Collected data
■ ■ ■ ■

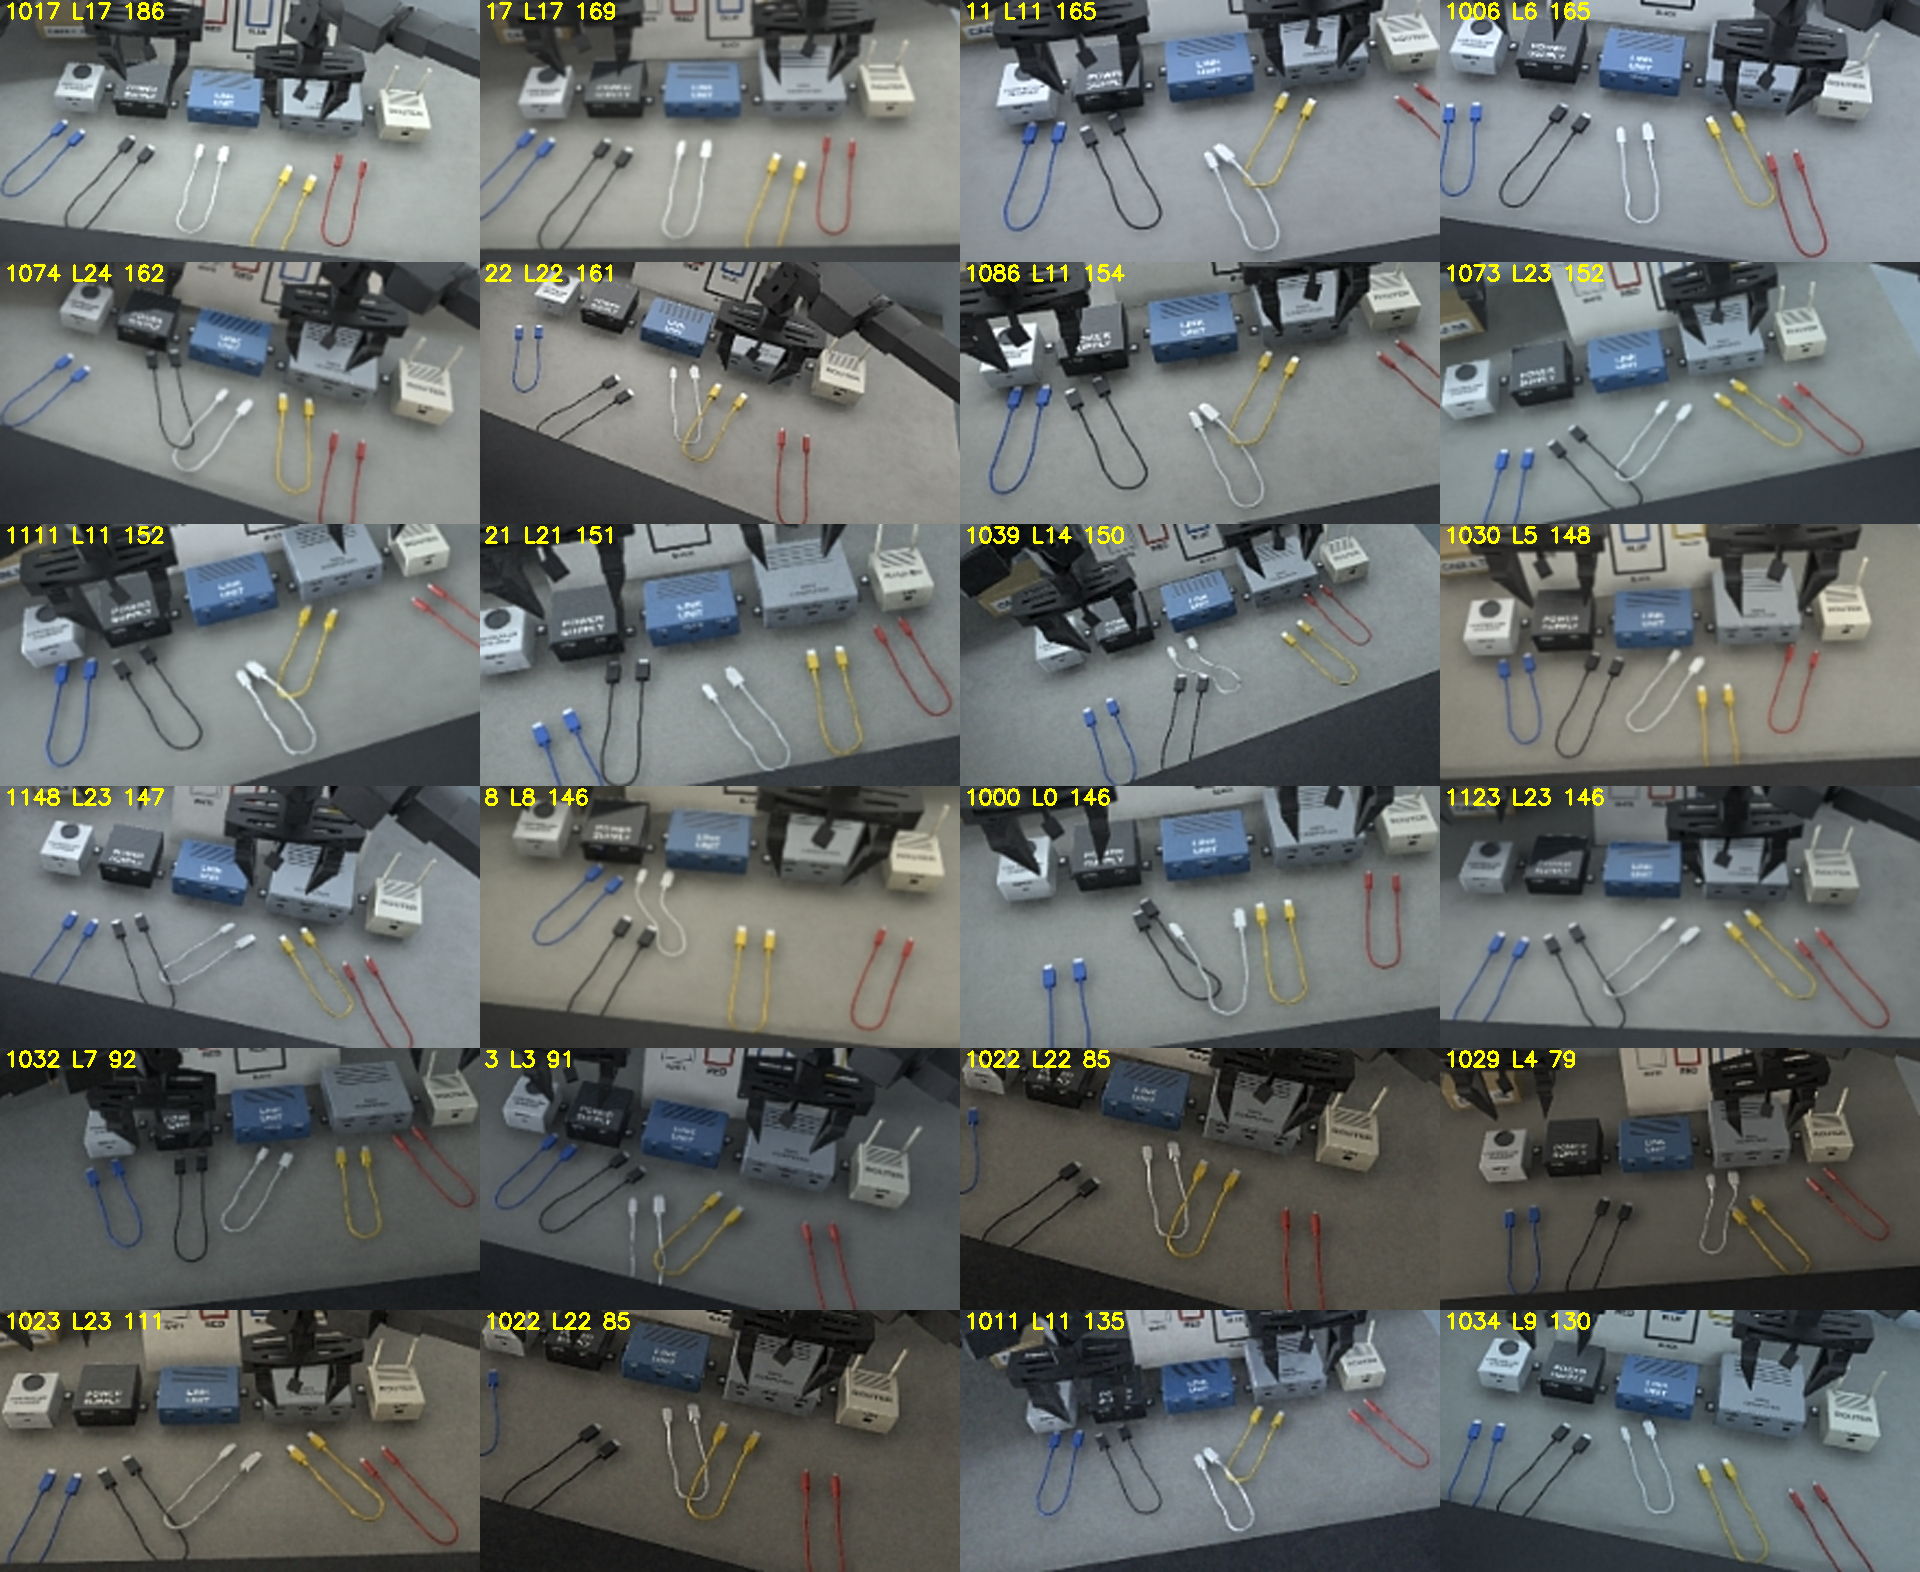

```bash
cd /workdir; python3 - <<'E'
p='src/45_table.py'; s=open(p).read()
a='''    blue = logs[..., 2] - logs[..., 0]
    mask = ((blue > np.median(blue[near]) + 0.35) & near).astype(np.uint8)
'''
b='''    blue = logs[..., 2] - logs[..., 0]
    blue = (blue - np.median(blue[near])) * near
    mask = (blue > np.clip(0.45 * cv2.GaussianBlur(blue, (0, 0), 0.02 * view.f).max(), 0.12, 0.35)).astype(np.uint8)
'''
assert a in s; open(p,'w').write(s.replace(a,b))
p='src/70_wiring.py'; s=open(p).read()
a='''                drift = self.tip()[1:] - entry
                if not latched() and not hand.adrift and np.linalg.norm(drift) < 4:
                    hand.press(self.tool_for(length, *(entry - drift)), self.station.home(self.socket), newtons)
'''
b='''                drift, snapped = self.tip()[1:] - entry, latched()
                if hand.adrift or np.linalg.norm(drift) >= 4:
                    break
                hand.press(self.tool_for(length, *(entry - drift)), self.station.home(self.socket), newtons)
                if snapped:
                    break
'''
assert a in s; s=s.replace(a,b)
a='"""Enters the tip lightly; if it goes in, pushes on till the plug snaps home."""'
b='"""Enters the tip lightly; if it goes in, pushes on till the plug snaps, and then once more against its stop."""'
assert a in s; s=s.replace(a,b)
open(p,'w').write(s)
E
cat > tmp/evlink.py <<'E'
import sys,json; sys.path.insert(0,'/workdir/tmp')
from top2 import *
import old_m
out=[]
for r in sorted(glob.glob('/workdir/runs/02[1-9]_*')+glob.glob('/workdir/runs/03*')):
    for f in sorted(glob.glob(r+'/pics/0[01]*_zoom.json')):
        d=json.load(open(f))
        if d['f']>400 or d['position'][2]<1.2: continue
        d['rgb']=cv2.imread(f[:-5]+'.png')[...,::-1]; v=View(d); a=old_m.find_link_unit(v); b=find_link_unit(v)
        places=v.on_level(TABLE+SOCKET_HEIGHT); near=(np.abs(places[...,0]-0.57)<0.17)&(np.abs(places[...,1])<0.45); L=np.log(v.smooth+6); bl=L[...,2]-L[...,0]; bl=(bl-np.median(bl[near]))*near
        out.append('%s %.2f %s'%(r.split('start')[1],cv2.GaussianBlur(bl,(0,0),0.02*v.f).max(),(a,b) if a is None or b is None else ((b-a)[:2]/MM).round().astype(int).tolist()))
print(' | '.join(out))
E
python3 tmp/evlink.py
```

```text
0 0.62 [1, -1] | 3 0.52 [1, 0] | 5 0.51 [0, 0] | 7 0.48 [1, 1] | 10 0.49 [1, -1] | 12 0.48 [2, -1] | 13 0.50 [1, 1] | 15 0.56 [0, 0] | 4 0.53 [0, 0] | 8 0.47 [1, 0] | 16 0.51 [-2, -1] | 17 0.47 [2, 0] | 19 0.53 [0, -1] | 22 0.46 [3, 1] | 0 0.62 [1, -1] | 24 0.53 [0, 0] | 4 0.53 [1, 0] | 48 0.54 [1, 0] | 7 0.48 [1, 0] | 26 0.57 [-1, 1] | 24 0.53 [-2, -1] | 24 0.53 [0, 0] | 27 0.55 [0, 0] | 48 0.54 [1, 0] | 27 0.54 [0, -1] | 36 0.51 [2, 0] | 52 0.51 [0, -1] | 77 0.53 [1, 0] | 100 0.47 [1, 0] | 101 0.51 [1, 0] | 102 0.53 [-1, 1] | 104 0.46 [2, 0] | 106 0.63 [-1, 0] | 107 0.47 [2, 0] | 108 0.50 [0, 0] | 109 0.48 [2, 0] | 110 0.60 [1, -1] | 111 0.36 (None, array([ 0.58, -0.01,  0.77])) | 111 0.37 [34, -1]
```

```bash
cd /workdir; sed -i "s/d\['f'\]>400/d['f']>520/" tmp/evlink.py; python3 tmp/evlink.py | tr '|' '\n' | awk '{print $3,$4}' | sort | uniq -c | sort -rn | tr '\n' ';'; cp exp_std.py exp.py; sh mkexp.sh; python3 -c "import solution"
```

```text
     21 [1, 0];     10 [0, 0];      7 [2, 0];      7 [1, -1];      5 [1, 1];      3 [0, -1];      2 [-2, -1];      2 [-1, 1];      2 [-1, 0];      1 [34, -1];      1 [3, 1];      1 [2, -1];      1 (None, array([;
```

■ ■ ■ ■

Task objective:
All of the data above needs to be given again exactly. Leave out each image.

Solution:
```bash
cd /workdir; python3 - <<'E'
p='src/45_table.py'; s=open(p).read()
a='''    blue = logs[..., 2] - logs[..., 0]
    mask = ((blue > np.median(blue[near]) + 0.35) & near).astype(np.uint8)
'''
b='''    blue = logs[..., 2] - logs[..., 0]
    blue = (blue - np.median(blue[near])) * near
    mask = (blue > np.clip(0.45 * cv2.GaussianBlur(blue, (0, 0), 0.02 * view.f).max(), 0.12, 0.35)).astype(np.uint8)
'''
assert a in s; open(p,'w').write(s.replace(a,b))
p='src/70_wiring.py'; s=open(p).read()
a='''                drift = self.tip()[1:] - entry
                if not latched() and not hand.adrift and np.linalg.norm(drift) < 4:
                    hand.press(self.tool_for(length, *(entry - drift)), self.station.home(self.socket), newtons)
'''
b='''                drift, snapped = self.tip()[1:] - entry, latched()
                if hand.adrift or np.linalg.norm(drift) >= 4:
                    break
                hand.press(self.tool_for(length, *(entry - drift)), self.station.home(self.socket), newtons)
                if snapped:
                    break
'''
assert a in s; s=s.replace(a,b)
a='"""Enters the tip lightly; if it goes in, pushes on till the plug snaps home."""'
b='"""Enters the tip lightly; if it goes in, pushes on till the plug snaps, and then once more against its stop."""'
assert a in s; s=s.replace(a,b)
open(p,'w').write(s)
E
cat > tmp/evlink.py <<'E'
import sys,json; sys.path.insert(0,'/workdir/tmp')
from top2 import *
import old_m
out=[]
for r in sorted(glob.glob('/workdir/runs/02[1-9]_*')+glob.glob('/workdir/runs/03*')):
    for f in sorted(glob.glob(r+'/pics/0[01]*_zoom.json')):
        d=json.load(open(f))
        if d['f']>400 or d['position'][2]<1.2: continue
        d['rgb']=cv2.imread(f[:-5]+'.png')[...,::-1]; v=View(d); a=old_m.find_link_unit(v); b=find_link_unit(v)
        places=v.on_level(TABLE+SOCKET_HEIGHT); near=(np.abs(places[...,0]-0.57)<0.17)&(np.abs(places[...,1])<0.45); L=np.log(v.smooth+6); bl=L[...,2]-L[...,0]; bl=(bl-np.median(bl[near]))*near
        out.append('%s %.2f %s'%(r.split('start')[1],cv2.GaussianBlur(bl,(0,0),0.02*v.f).max(),(a,b) if a is None or b is None else ((b-a)[:2]/MM).round().astype(int).tolist()))
print(' | '.join(out))
E
python3 tmp/evlink.py
```

```text
0 0.62 [1, -1] | 3 0.52 [1, 0] | 5 0.51 [0, 0] | 7 0.48 [1, 1] | 10 0.49 [1, -1] | 12 0.48 [2, -1] | 13 0.50 [1, 1] | 15 0.56 [0, 0] | 4 0.53 [0, 0] | 8 0.47 [1, 0] | 16 0.51 [-2, -1] | 17 0.47 [2, 0] | 19 0.53 [0, -1] | 22 0.46 [3, 1] | 0 0.62 [1, -1] | 24 0.53 [0, 0] | 4 0.53 [1, 0] | 48 0.54 [1, 0] | 7 0.48 [1, 0] | 26 0.57 [-1, 1] | 24 0.53 [-2, -1] | 24 0.53 [0, 0] | 27 0.55 [0, 0] | 48 0.54 [1, 0] | 27 0.54 [0, -1] | 36 0.51 [2, 0] | 52 0.51 [0, -1] | 77 0.53 [1, 0] | 100 0.47 [1, 0] | 101 0.51 [1, 0] | 102 0.53 [-1, 1] | 104 0.46 [2, 0] | 106 0.63 [-1, 0] | 107 0.47 [2, 0] | 108 0.50 [0, 0] | 109 0.48 [2, 0] | 110 0.60 [1, -1] | 111 0.36 (None, array([ 0.58, -0.01,  0.77])) | 111 0.37 [34, -1]
```

```bash
cd /workdir; sed -i "s/d\['f'\]>400/d['f']>520/" tmp/evlink.py; python3 tmp/evlink.py | tr '|' '\n' | awk '{print $3,$4}' | sort | uniq -c | sort -rn | tr '\n' ';'; cp exp_std.py exp.py; sh mkexp.sh; python3 -c "import solution"
```

```text
     21 [1, 0];     10 [0, 0];      7 [2, 0];      7 [1, -1];      5 [1, 1];      3 [0, -1];      2 [-2, -1];      2 [-1, 1];      2 [-1, 0];      1 [34, -1];      1 [3, 1];      1 [2, -1];      1 (None, array([;
```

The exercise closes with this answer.